Although it is not asked for, here is the state of R expressed as a density matrix (before measurement):
\[ \rho^R = \ptrace{A}{|AR\rangle\langle AR|} = \sum_{ij} \sqrt{p_i p_j} \langle\psi_i|\psi_j\rangle |i\rangle\langle i| . \]
It is nice to verify that the after measurement results restricted to R are consistent with the above:
\[ p(i) = p_i = \trace{|i\rangle\langle i| \rho^R} , \]
and
\[ \, |i\rangle = \frac{1}{p_i} |i\rangle\langle i| \rho^R |i\rangle\langle i| . \]
Unfortunately there is a notation clash here. Let us rename the orthonormal set used in part 1 to \((|i_0\rangle)\) and the corresponding purified vector to \(|AR_0\rangle\). By exercise 2.81 (freedom of purifications) there is a unitary operator \(U_R\) such that:
\[ |AR\rangle = I\otimes U_R \; |AR_0\rangle \]
Hence we may use the basis \((|i\rangle=U_R|i_0\rangle)\) to achieve the desired goal.
But note a subtle issue here: A priori \(U_R\) is not necessarily defined on each individual \(|i_0\rangle\).
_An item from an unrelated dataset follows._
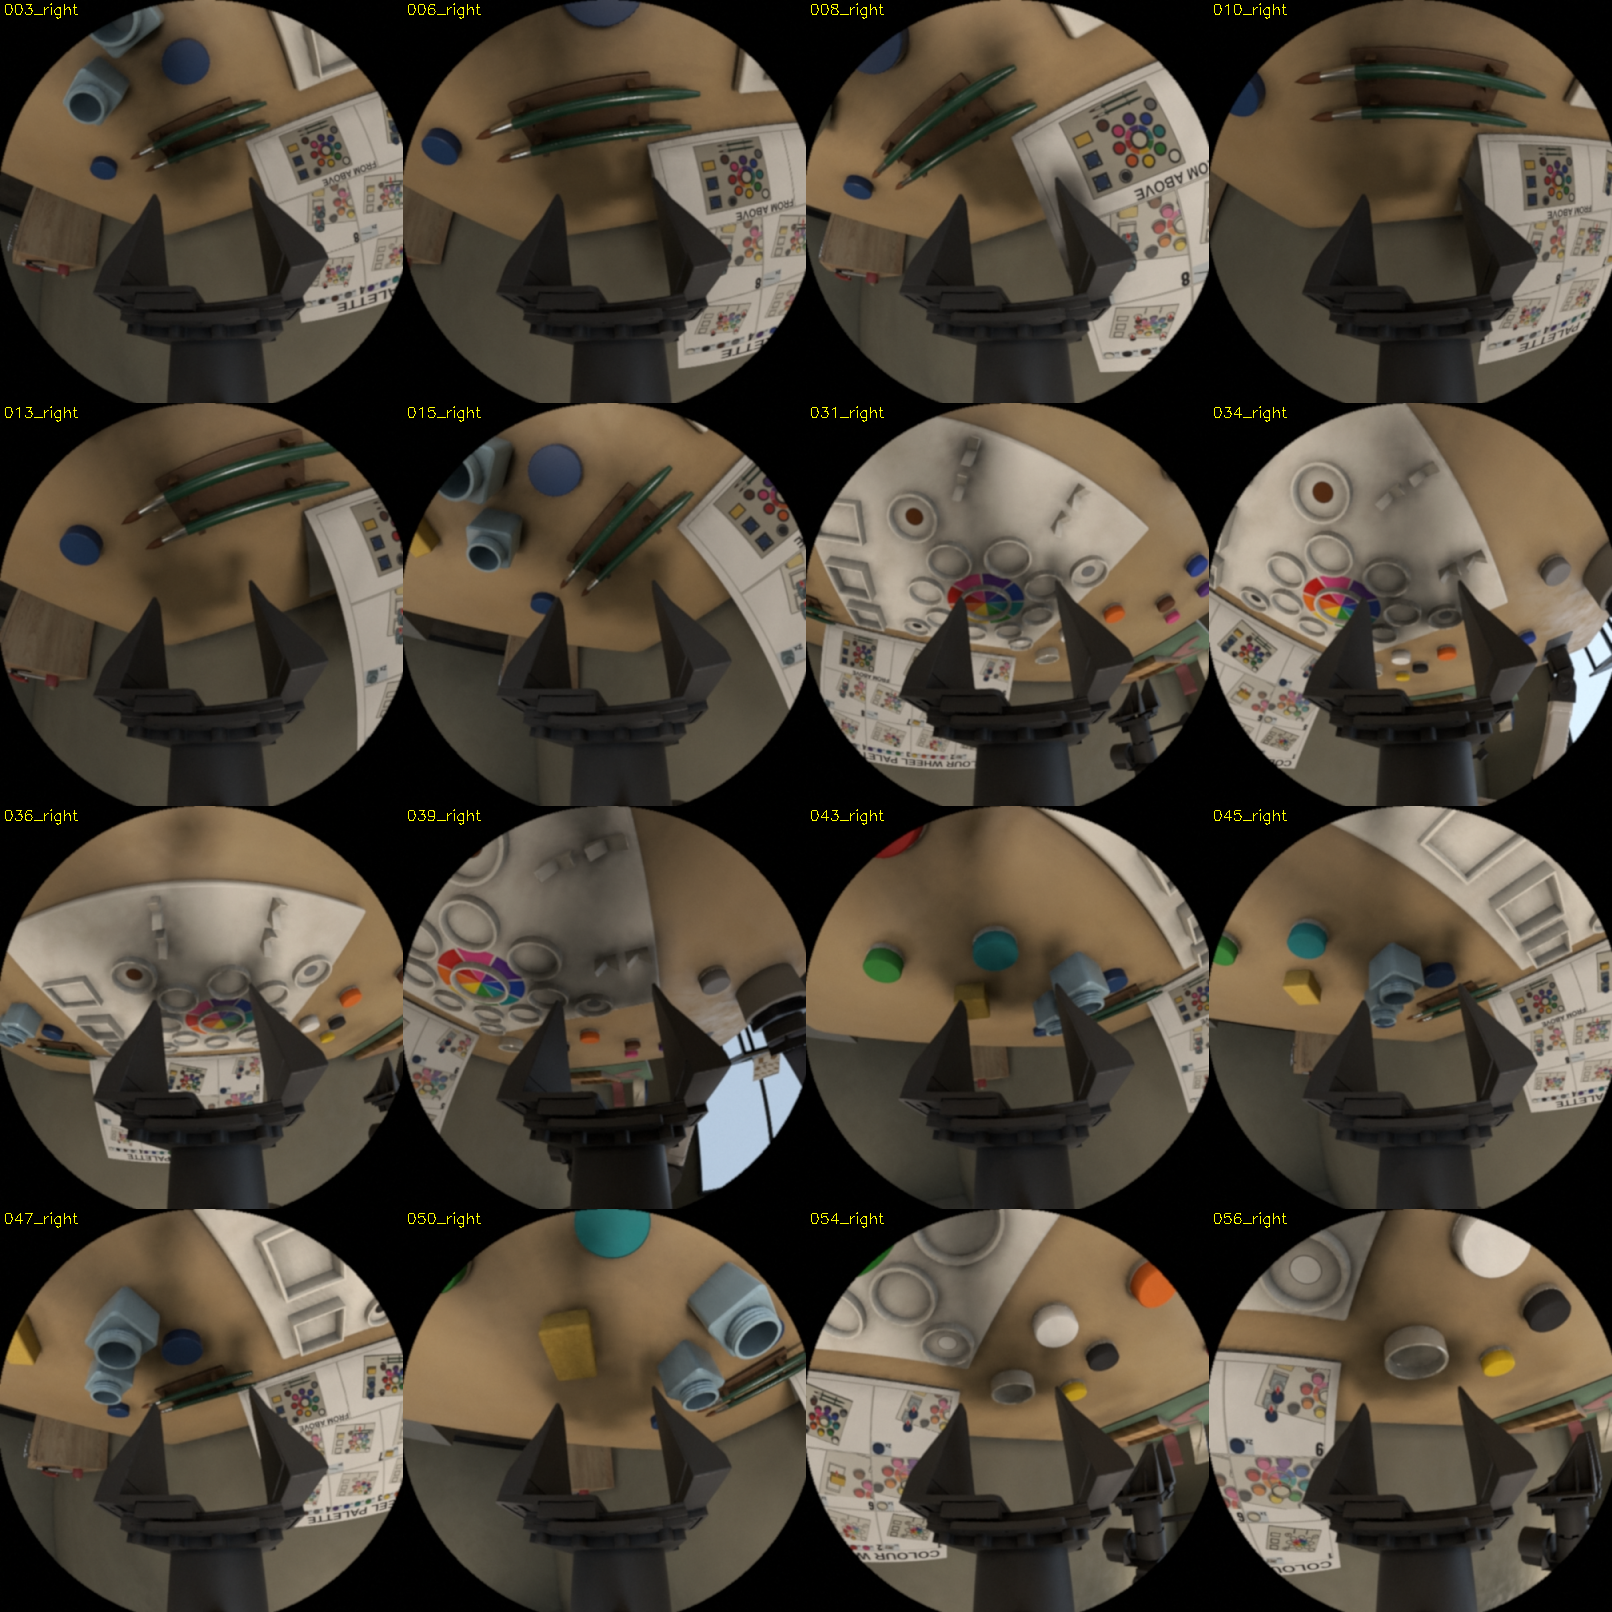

The reason is, that each density operator has ensembles with arbitrary many states (of course they are all linearly dependent to some \(r\) dimensional set due to Theorem 2.6). This implies that R0 can be arbitrary large if one takes the construction in sub-exercise 1. On the other hand one can just "add some dimensions" to R if necessary and extend \(U_R\) unitarily. QED.